Suivant offre de prix émise le 15 janvier 2019, acceptée le 18 janvier 2019, la société GTMA a confié à la société DMA Armatures Aquitaine (ci-après désignée société DMA) la fourniture des armatures du chantier, celle-ci étant spécialisée dans la fabrication d’armatures métalliques pour le béton armé.
A partir de juin 2019, la société GTMA a cessé de régler les factures de la société DMA.
Par jugement du 2 octobre 2019, le tribunal de commerce de Bordeaux a ouvert une procédure de liquidation judiciaire à l’égard de la société GTMA; la SCP Silvestri-Baujt étant désignée en qualité de mandataire liquidateur.
Le 23 octobre 2019, la société DMA a déclaré sa créance entre les mains du liquidateur judiciaire de la société GTMA pour un montant de 18346.04 euros.
Parallèlement, le 10 octobre 2019, la société DMA a vainement mis en demeure le maître d’ouvrage, au titre de l’action directe et sur le fondement de la responsabilité de l’article 14-1 de la loi du 31 décembre 1975.
La société DMA a saisi le tribunal de commerce de Bordeaux en référé et par ordonnance du 6 octobre 2020, le juge des référés a renvoyé les parties à mieux se pourvoir, après avoir constaté l’existence de contestations sérieuses.
Par acte du 7 décembre 2020, la société DMA a fait assigner au fond la société Etoile [Localité 5] et la société Silvestri-Baujet, ès qualités de liquidateur judiciaire de la société GTMA, devant le tribunal de commerce de Bordeaux.

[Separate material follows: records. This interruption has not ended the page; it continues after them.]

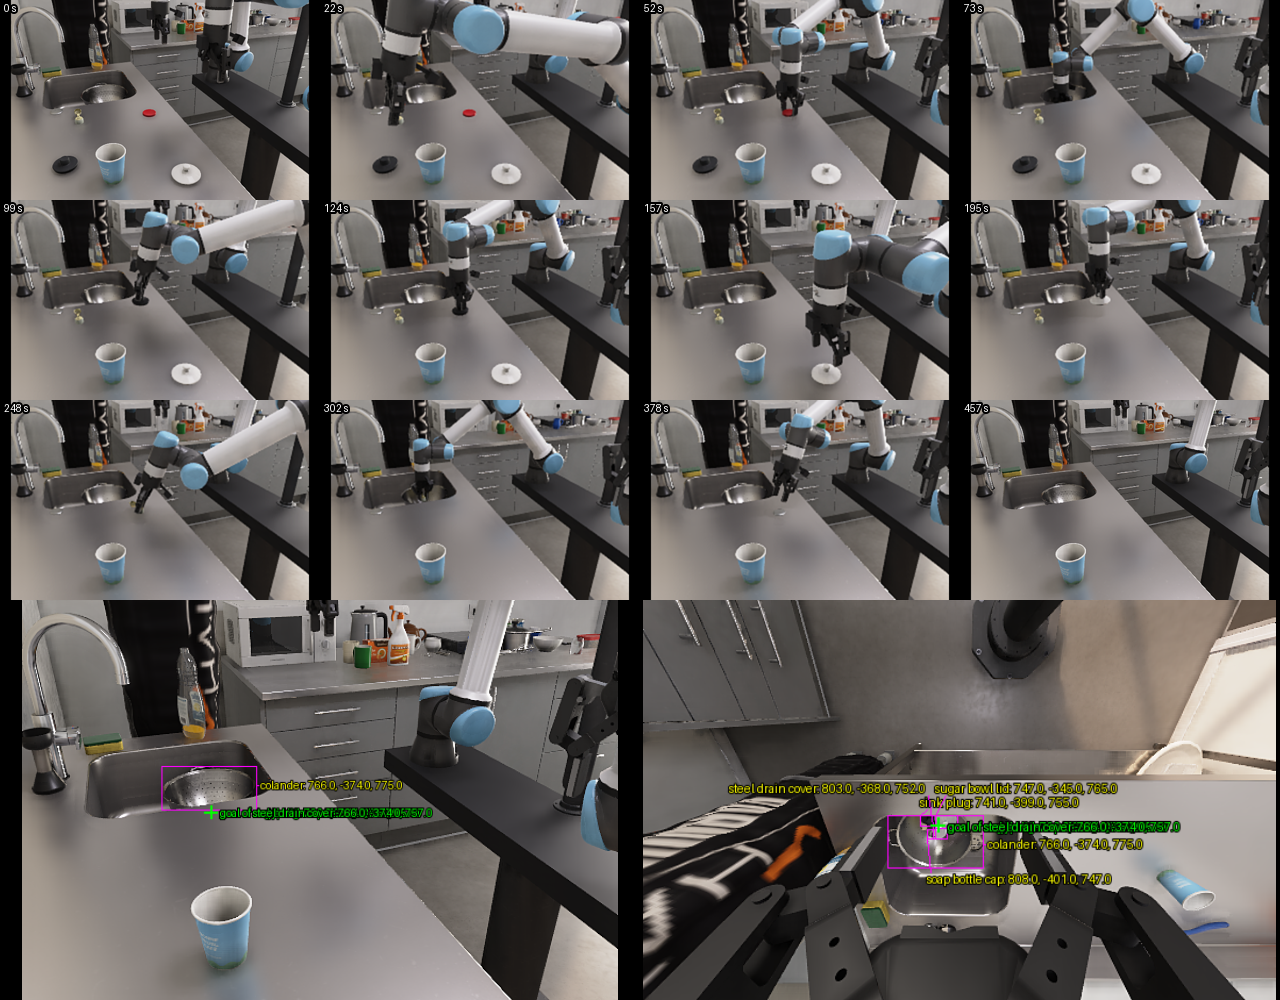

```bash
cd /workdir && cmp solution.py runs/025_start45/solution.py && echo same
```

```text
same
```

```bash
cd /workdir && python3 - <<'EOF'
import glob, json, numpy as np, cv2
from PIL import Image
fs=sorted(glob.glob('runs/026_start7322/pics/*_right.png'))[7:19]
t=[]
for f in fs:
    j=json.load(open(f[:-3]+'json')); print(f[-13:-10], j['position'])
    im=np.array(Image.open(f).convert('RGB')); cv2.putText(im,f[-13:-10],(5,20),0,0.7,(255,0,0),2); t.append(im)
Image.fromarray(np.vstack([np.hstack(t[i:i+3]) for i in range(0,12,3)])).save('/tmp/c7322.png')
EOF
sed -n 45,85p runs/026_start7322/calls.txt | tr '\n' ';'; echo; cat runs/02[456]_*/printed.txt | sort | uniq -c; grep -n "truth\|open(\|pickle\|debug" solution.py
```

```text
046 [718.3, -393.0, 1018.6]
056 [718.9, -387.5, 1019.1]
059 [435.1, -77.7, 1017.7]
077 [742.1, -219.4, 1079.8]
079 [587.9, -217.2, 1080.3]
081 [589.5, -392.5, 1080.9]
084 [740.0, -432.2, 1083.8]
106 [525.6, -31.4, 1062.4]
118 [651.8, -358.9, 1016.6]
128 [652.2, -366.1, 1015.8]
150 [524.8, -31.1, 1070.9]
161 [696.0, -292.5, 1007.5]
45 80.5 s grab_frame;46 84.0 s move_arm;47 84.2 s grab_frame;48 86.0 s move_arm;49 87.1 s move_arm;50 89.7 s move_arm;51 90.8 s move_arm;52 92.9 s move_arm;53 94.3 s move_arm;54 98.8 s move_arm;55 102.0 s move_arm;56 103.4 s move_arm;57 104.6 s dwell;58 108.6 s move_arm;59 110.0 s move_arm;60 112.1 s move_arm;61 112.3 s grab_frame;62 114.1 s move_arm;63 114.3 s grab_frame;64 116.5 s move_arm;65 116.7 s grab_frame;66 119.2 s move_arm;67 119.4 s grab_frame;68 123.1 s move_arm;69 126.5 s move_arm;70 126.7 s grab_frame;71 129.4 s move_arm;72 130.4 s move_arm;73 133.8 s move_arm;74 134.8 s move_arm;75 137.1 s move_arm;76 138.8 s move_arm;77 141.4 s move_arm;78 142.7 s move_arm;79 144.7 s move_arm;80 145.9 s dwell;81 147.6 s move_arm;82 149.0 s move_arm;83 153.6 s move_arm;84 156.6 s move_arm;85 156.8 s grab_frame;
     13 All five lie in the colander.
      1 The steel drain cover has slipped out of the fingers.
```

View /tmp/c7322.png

Par jugement réputé contradictoire du 22 février 2022, le tribunal de commerce de Bordeaux a :
— constaté la non-comparution de la société Silvestri-Baujet ès qualités de liquidateur de la société GTMA,
— constaté le défaut de qualité et d’intérêt à agir de la société DMA Armatures Aquitaine,
— débouté la société DMA Armatures Aquitaine de l’ensemble de ses demandes,
— condamné la société DMA Armatures Aquitaine à payer à la société Etoile [Localité 5] la somme de 1.500,00 euros au titre de l’article 700 du Code de procédure civile,
— condamné la société DMA Armatures Aquitaine aux entiers dépens,
— dit n’y avoir lieu à statuer sur l’exécution provisoire.
Par déclaration au greffe du 4 avril 2022, la société DMA a relevé appel de cette décision en ses chefs expressément critiqués, en intimant la société Etoile [Localité 5], ainsi que la SCP Silvestri-Baujet es qualité de mandataire liquidateur de la société GTMA.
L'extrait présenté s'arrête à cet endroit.